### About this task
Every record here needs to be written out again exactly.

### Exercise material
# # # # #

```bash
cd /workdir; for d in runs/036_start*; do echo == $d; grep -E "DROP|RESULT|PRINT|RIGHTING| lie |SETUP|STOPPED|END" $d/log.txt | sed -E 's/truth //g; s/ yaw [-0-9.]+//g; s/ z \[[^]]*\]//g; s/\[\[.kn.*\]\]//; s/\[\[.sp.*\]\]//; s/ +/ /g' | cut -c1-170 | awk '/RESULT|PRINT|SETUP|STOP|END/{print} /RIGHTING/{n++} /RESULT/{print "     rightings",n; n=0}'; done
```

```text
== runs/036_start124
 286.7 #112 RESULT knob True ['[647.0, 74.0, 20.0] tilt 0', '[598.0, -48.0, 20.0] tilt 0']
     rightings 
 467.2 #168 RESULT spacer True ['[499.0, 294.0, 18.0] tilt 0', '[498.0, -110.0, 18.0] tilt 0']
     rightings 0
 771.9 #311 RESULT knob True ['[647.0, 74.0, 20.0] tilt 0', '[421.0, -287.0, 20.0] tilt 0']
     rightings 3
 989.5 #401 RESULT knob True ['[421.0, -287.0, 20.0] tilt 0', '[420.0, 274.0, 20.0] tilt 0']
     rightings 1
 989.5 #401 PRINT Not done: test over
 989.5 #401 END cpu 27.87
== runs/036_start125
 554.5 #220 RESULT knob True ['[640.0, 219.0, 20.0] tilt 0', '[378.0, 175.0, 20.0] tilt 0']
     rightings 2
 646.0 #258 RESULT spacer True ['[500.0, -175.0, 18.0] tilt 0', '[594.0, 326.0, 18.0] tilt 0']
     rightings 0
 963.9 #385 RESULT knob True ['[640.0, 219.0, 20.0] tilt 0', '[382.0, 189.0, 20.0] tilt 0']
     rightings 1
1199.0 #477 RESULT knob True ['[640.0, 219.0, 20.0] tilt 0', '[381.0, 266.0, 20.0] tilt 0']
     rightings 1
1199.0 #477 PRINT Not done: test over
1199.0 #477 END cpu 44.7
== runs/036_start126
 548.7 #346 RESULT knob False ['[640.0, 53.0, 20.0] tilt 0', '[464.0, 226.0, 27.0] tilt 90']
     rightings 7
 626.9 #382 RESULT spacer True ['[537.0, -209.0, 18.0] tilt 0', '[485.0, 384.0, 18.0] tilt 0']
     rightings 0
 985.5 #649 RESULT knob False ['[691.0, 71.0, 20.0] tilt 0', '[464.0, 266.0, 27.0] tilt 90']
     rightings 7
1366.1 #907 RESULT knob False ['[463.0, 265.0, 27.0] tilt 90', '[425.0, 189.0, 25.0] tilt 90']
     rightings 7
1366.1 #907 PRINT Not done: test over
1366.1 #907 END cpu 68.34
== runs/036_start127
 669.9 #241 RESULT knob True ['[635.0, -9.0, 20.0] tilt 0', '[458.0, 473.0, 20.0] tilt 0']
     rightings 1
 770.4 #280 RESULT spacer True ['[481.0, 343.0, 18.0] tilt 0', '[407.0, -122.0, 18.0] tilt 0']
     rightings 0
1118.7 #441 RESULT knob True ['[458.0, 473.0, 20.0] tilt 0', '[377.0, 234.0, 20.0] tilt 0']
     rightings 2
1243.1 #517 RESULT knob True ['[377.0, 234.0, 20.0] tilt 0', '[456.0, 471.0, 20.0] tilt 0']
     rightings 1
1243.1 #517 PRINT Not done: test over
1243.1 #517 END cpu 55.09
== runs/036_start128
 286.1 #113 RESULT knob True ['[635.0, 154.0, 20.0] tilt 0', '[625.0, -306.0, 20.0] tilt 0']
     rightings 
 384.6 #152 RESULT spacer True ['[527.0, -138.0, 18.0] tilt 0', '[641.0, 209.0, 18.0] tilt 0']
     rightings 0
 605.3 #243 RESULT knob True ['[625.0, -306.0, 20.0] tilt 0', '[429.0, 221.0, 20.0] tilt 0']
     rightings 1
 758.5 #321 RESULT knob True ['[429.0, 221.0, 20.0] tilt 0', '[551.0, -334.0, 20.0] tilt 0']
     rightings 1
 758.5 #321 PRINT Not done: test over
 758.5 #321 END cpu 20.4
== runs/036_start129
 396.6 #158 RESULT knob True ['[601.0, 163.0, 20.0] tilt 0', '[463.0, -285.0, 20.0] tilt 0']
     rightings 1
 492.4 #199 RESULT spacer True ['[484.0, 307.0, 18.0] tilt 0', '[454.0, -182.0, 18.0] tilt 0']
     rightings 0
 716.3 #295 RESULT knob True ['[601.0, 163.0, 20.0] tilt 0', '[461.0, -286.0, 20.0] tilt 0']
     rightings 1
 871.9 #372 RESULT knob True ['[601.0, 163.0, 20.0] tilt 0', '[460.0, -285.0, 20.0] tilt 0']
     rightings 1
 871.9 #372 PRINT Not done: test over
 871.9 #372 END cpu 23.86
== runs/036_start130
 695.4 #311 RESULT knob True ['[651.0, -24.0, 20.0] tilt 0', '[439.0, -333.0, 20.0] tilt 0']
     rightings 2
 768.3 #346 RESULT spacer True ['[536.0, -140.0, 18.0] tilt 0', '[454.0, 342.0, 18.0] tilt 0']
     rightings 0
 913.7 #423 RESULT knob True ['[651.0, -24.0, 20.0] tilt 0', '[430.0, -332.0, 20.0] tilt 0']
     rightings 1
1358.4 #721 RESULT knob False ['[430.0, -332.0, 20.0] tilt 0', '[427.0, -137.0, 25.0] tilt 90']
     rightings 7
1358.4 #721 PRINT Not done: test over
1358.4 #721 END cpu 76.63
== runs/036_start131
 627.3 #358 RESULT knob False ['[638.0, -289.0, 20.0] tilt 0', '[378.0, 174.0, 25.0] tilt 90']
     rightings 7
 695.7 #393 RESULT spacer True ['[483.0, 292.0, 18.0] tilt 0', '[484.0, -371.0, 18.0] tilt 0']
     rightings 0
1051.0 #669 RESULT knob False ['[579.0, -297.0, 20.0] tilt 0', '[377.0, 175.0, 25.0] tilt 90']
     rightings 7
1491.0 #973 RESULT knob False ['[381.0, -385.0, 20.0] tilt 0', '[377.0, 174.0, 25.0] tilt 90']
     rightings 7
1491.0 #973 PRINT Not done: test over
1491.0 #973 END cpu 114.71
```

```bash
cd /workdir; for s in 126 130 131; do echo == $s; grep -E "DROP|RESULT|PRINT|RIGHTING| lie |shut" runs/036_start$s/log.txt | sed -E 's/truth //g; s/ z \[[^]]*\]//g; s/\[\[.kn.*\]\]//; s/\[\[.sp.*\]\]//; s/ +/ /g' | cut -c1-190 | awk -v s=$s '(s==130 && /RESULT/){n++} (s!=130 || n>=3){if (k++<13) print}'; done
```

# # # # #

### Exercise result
```bash
cd /workdir; for d in runs/036_start*; do echo == $d; grep -E "DROP|RESULT|PRINT|RIGHTING| lie |SETUP|STOPPED|END" $d/log.txt | sed -E 's/truth //g; s/ yaw [-0-9.]+//g; s/ z \[[^]]*\]//g; s/\[\[.kn.*\]\]//; s/\[\[.sp.*\]\]//; s/ +/ /g' | cut -c1-170 | awk '/RESULT|PRINT|SETUP|STOP|END/{print} /RIGHTING/{n++} /RESULT/{print "     rightings",n; n=0}'; done
```

```text
== runs/036_start124
 286.7 #112 RESULT knob True ['[647.0, 74.0, 20.0] tilt 0', '[598.0, -48.0, 20.0] tilt 0']
     rightings 
 467.2 #168 RESULT spacer True ['[499.0, 294.0, 18.0] tilt 0', '[498.0, -110.0, 18.0] tilt 0']
     rightings 0
 771.9 #311 RESULT knob True ['[647.0, 74.0, 20.0] tilt 0', '[421.0, -287.0, 20.0] tilt 0']
     rightings 3
 989.5 #401 RESULT knob True ['[421.0, -287.0, 20.0] tilt 0', '[420.0, 274.0, 20.0] tilt 0']
     rightings 1
 989.5 #401 PRINT Not done: test over
 989.5 #401 END cpu 27.87
== runs/036_start125
 554.5 #220 RESULT knob True ['[640.0, 219.0, 20.0] tilt 0', '[378.0, 175.0, 20.0] tilt 0']
     rightings 2
 646.0 #258 RESULT spacer True ['[500.0, -175.0, 18.0] tilt 0', '[594.0, 326.0, 18.0] tilt 0']
     rightings 0
 963.9 #385 RESULT knob True ['[640.0, 219.0, 20.0] tilt 0', '[382.0, 189.0, 20.0] tilt 0']
     rightings 1
1199.0 #477 RESULT knob True ['[640.0, 219.0, 20.0] tilt 0', '[381.0, 266.0, 20.0] tilt 0']
     rightings 1
1199.0 #477 PRINT Not done: test over
1199.0 #477 END cpu 44.7
== runs/036_start126
 548.7 #346 RESULT knob False ['[640.0, 53.0, 20.0] tilt 0', '[464.0, 226.0, 27.0] tilt 90']
     rightings 7
 626.9 #382 RESULT spacer True ['[537.0, -209.0, 18.0] tilt 0', '[485.0, 384.0, 18.0] tilt 0']
     rightings 0
 985.5 #649 RESULT knob False ['[691.0, 71.0, 20.0] tilt 0', '[464.0, 266.0, 27.0] tilt 90']
     rightings 7
1366.1 #907 RESULT knob False ['[463.0, 265.0, 27.0] tilt 90', '[425.0, 189.0, 25.0] tilt 90']
     rightings 7
1366.1 #907 PRINT Not done: test over
1366.1 #907 END cpu 68.34
== runs/036_start127
 669.9 #241 RESULT knob True ['[635.0, -9.0, 20.0] tilt 0', '[458.0, 473.0, 20.0] tilt 0']
     rightings 1
 770.4 #280 RESULT spacer True ['[481.0, 343.0, 18.0] tilt 0', '[407.0, -122.0, 18.0] tilt 0']
     rightings 0
1118.7 #441 RESULT knob True ['[458.0, 473.0, 20.0] tilt 0', '[377.0, 234.0, 20.0] tilt 0']
     rightings 2
1243.1 #517 RESULT knob True ['[377.0, 234.0, 20.0] tilt 0', '[456.0, 471.0, 20.0] tilt 0']
     rightings 1
1243.1 #517 PRINT Not done: test over
1243.1 #517 END cpu 55.09
== runs/036_start128
 286.1 #113 RESULT knob True ['[635.0, 154.0, 20.0] tilt 0', '[625.0, -306.0, 20.0] tilt 0']
     rightings 
 384.6 #152 RESULT spacer True ['[527.0, -138.0, 18.0] tilt 0', '[641.0, 209.0, 18.0] tilt 0']
     rightings 0
 605.3 #243 RESULT knob True ['[625.0, -306.0, 20.0] tilt 0', '[429.0, 221.0, 20.0] tilt 0']
     rightings 1
 758.5 #321 RESULT knob True ['[429.0, 221.0, 20.0] tilt 0', '[551.0, -334.0, 20.0] tilt 0']
     rightings 1
 758.5 #321 PRINT Not done: test over
 758.5 #321 END cpu 20.4
== runs/036_start129
 396.6 #158 RESULT knob True ['[601.0, 163.0, 20.0] tilt 0', '[463.0, -285.0, 20.0] tilt 0']
     rightings 1
 492.4 #199 RESULT spacer True ['[484.0, 307.0, 18.0] tilt 0', '[454.0, -182.0, 18.0] tilt 0']
     rightings 0
 716.3 #295 RESULT knob True ['[601.0, 163.0, 20.0] tilt 0', '[461.0, -286.0, 20.0] tilt 0']
     rightings 1
 871.9 #372 RESULT knob True ['[601.0, 163.0, 20.0] tilt 0', '[460.0, -285.0, 20.0] tilt 0']
     rightings 1
 871.9 #372 PRINT Not done: test over
 871.9 #372 END cpu 23.86
== runs/036_start130
 695.4 #311 RESULT knob True ['[651.0, -24.0, 20.0] tilt 0', '[439.0, -333.0, 20.0] tilt 0']
     rightings 2
 768.3 #346 RESULT spacer True ['[536.0, -140.0, 18.0] tilt 0', '[454.0, 342.0, 18.0] tilt 0']
     rightings 0
 913.7 #423 RESULT knob True ['[651.0, -24.0, 20.0] tilt 0', '[430.0, -332.0, 20.0] tilt 0']
     rightings 1
1358.4 #721 RESULT knob False ['[430.0, -332.0, 20.0] tilt 0', '[427.0, -137.0, 25.0] tilt 90']
     rightings 7
1358.4 #721 PRINT Not done: test over
1358.4 #721 END cpu 76.63
== runs/036_start131
 627.3 #358 RESULT knob False ['[638.0, -289.0, 20.0] tilt 0', '[378.0, 174.0, 25.0] tilt 90']
     rightings 7
 695.7 #393 RESULT spacer True ['[483.0, 292.0, 18.0] tilt 0', '[484.0, -371.0, 18.0] tilt 0']
     rightings 0
1051.0 #669 RESULT knob False ['[579.0, -297.0, 20.0] tilt 0', '[377.0, 175.0, 25.0] tilt 90']
     rightings 7
1491.0 #973 RESULT knob False ['[381.0, -385.0, 20.0] tilt 0', '[377.0, 174.0, 25.0] tilt 90']
     rightings 7
1491.0 #973 PRINT Not done: test over
1491.0 #973 END cpu 114.71
```

```bash
cd /workdir; for s in 126 130 131; do echo == $s; grep -E "DROP|RESULT|PRINT|RIGHTING| lie |shut" runs/036_start$s/log.txt | sed -E 's/truth //g; s/ z \[[^]]*\]//g; s/\[\[.kn.*\]\]//; s/\[\[.sp.*\]\]//; s/ +/ /g' | cut -c1-190 | awk -v s=$s '(s==130 && /RESULT/){n++} (s!=130 || n>=3){if (k++<13) print}'; done
```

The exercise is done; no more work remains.